Enfoques

El Cristo de los Estrados

Lo cierto es que ese día, como casi todos los días, asistí al tribunal con toga, birrete y maletín.

De inmediato percibí ese olor de cosas viejas, tablas húmedas y papel engavetado. Desde la secretaría del tribunal se hizo audible el rumor leve de las voces del personal. Escuché la risa de un alguacil de estrados.

Creyéndome solo inicié el cotejo de las piezas –de alguna convicción—del expediente de ese día. Durante algún tiempo (que no podría precisar) intenté concentrarme con escaso resultado en las razones y argumentos de la ocasión.

Tal y como lo comprendería más tarde, una casi imperceptible inquietud se desplegó en mi interior. Y agradablemente dirigida por una íntima curiosidad fijé la mirada en el estrado de la sala de audiencias del tribunal, todavía sin juez.

No me impresionó, sin embargo, el cuadro del Escudo Nacional, ni los sillones. Tampoco el timbre al lado del pisapapeles; hasta que avisté, en medio de estas cosas, un crucifijo desolado.

Lo vi con el asombro que me producía caer en la cuenta por primera vez de su presencia. Me cuestionó con fuerza la pregunta académica:—¿De acuerdo a qué texto legal está presente en los estrados?

Rápidamente y sin darme apenas cuenta pensé en la cantidad de juramentos fementidos que se habrían proferido en su presencia (no resistí pensar en las imprecaciones y amenazas). También, por supuesto, las declaraciones y deposiciones—no pocas veces interesadas y mendaces—vertidas en audiencia por testigos, informantes y partes.

Entonces, me aterré por los recursos y las defensas. Los dictámenes y las sentencias. Recordé los “accords barreau”.

Todavía dominado por la curiosidad académica, mi mente se trasladó a la universidad (PUCMM), sin poder dar con la pista de la disposición legal que acreditaba el crucifijo en los estrados.

Acto seguido, advertí que la sala de audiencias se estaba llenando de abogados apresurados y de público. El circo estaba por comenzar.

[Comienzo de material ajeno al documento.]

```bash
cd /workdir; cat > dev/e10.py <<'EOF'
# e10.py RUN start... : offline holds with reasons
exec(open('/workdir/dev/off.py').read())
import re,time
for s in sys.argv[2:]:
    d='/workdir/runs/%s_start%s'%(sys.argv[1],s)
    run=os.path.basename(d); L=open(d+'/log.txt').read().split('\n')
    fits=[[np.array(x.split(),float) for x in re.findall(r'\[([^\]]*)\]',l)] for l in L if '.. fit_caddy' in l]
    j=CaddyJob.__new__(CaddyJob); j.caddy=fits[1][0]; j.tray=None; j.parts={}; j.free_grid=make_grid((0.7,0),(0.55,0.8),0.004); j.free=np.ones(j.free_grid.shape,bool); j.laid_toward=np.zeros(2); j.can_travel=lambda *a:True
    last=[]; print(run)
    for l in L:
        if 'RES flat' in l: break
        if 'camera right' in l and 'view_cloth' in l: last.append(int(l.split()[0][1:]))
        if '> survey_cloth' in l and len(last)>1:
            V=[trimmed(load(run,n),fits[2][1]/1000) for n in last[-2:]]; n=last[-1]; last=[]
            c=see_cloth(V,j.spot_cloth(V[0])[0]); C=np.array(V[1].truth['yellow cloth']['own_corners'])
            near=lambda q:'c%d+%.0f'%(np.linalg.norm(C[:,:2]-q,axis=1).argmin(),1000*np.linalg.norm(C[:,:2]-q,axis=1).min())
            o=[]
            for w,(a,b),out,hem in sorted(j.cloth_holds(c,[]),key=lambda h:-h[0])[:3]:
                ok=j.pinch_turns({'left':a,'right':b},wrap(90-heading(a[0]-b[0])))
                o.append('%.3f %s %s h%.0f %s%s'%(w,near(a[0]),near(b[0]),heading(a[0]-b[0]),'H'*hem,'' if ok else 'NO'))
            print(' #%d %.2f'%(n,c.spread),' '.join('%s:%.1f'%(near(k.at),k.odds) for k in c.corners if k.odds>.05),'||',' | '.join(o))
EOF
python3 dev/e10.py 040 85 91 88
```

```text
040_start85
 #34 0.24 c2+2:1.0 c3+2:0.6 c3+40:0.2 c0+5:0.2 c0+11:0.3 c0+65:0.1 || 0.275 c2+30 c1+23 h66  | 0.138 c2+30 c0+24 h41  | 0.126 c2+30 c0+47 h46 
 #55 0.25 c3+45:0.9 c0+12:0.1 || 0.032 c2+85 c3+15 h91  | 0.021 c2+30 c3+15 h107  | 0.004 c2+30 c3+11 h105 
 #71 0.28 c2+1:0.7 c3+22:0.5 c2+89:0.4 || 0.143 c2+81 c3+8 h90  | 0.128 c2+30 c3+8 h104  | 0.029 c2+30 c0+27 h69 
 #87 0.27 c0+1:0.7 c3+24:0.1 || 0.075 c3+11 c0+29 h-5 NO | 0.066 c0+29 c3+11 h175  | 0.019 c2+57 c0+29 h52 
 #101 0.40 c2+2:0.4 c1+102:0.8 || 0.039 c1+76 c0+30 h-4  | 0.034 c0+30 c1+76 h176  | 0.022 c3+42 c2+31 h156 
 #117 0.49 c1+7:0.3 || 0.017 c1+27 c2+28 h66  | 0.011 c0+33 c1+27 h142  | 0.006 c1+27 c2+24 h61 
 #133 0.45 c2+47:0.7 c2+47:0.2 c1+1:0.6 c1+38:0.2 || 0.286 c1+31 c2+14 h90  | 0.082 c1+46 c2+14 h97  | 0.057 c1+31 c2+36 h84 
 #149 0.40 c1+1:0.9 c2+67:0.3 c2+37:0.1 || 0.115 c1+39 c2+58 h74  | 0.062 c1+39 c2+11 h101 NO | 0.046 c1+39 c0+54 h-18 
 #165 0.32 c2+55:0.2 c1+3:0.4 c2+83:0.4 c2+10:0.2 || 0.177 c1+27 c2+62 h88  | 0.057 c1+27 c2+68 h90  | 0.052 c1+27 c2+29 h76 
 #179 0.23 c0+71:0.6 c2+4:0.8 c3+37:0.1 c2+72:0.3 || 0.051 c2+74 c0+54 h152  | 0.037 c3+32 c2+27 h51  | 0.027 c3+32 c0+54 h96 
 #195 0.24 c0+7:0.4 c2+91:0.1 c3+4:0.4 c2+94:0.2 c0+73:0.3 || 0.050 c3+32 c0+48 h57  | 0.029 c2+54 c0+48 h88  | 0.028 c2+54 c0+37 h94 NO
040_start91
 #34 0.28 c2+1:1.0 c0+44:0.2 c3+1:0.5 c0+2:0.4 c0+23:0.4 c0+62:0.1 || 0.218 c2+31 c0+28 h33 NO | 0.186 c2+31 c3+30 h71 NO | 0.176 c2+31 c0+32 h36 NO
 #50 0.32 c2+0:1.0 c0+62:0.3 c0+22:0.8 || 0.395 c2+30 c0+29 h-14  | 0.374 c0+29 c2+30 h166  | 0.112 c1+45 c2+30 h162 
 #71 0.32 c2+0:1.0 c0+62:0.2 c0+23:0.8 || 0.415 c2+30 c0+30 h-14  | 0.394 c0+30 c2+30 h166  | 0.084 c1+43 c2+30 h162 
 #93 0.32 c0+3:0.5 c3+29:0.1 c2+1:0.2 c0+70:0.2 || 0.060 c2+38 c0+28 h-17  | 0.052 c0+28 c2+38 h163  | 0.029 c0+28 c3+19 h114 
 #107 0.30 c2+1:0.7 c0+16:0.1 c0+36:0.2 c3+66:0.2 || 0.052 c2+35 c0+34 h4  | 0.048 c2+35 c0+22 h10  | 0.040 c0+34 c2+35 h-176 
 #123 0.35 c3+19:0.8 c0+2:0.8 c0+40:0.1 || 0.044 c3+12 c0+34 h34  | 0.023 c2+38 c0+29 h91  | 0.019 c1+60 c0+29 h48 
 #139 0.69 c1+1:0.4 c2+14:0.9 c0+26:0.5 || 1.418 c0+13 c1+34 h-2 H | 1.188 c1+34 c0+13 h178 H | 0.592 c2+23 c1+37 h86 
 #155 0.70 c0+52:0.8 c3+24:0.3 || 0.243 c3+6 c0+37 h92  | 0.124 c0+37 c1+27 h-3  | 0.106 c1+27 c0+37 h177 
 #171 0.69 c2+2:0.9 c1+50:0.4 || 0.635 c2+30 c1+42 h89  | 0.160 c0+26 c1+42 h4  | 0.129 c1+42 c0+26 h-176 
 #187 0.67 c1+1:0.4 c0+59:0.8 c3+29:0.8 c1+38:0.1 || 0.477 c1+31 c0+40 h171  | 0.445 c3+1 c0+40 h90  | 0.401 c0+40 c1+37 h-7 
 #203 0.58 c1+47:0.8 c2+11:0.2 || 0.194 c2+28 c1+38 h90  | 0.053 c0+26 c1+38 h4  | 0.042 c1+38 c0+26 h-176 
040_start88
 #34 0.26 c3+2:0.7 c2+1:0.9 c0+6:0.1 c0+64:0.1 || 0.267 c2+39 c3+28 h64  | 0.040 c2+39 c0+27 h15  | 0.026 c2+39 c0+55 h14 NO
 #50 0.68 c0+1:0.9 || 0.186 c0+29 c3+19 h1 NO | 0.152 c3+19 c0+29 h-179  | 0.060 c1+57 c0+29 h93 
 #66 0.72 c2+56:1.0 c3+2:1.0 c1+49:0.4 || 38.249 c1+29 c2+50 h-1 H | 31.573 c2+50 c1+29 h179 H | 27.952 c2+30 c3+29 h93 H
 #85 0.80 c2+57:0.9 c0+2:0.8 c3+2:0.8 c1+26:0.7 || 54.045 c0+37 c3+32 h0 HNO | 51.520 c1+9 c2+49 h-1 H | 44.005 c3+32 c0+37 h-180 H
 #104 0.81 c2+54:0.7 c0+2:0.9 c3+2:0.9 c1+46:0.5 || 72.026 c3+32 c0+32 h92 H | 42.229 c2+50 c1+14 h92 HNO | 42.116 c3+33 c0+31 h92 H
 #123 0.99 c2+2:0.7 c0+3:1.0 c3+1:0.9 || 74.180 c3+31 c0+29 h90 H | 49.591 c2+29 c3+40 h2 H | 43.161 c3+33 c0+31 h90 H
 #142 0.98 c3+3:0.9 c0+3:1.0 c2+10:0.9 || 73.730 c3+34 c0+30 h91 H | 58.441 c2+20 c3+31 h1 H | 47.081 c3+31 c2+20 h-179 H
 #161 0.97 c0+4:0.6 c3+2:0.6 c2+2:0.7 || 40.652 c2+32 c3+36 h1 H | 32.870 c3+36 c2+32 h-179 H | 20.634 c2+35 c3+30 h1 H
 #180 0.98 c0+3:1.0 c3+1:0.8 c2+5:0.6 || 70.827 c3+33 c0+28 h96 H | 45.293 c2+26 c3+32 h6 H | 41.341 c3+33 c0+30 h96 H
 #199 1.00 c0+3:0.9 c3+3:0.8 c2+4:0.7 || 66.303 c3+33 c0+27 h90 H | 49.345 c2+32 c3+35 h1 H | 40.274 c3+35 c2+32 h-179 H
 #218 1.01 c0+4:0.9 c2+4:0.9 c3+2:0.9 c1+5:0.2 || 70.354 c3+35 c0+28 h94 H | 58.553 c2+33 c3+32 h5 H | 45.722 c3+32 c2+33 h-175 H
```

Muy atento quedé, cuando el ministerial cantó mi nombre precedido por el de mi cliente casi concomitante con la entrada del magistrado. Después de algunos escarceos y tumbos dialécticos el juez nos conminó a concluir al fondo. Y mientras mi contraparte lo hacía me quedé mirando “al que traspasaron”. Sentí que estaba vivo a pesar de estar tan olvidado; con otros ojos seguí contemplándolo (empecé a creer que Él también estaba mirándome). Y fue cuando obligado a concluir, concluí sin que concluyera mi inquietud.

La poesía de Gladialisa Brenes llenó mi mente y recordé que: “…cuando ya la esperanza esté perdida/y se apague el amor;…donde haya un hálito de vida/habrá fuego interior”.

A continuación, una antigua profecía se deslizó por mi memoria: “Siéntate a mi derecha hasta que ponga a tus enemigos como estrado de tus pies” (Sal. 110-1).

Salí precipitadamente del tribunal, todavía con la toga puesta. Un colega me llamó. Entonces volteándome le dije:—Es el Cristo. Pero el abogado replicó:—¿El qué...? Y esta vez a viva voz respondí:—El Cristo de los Estrados.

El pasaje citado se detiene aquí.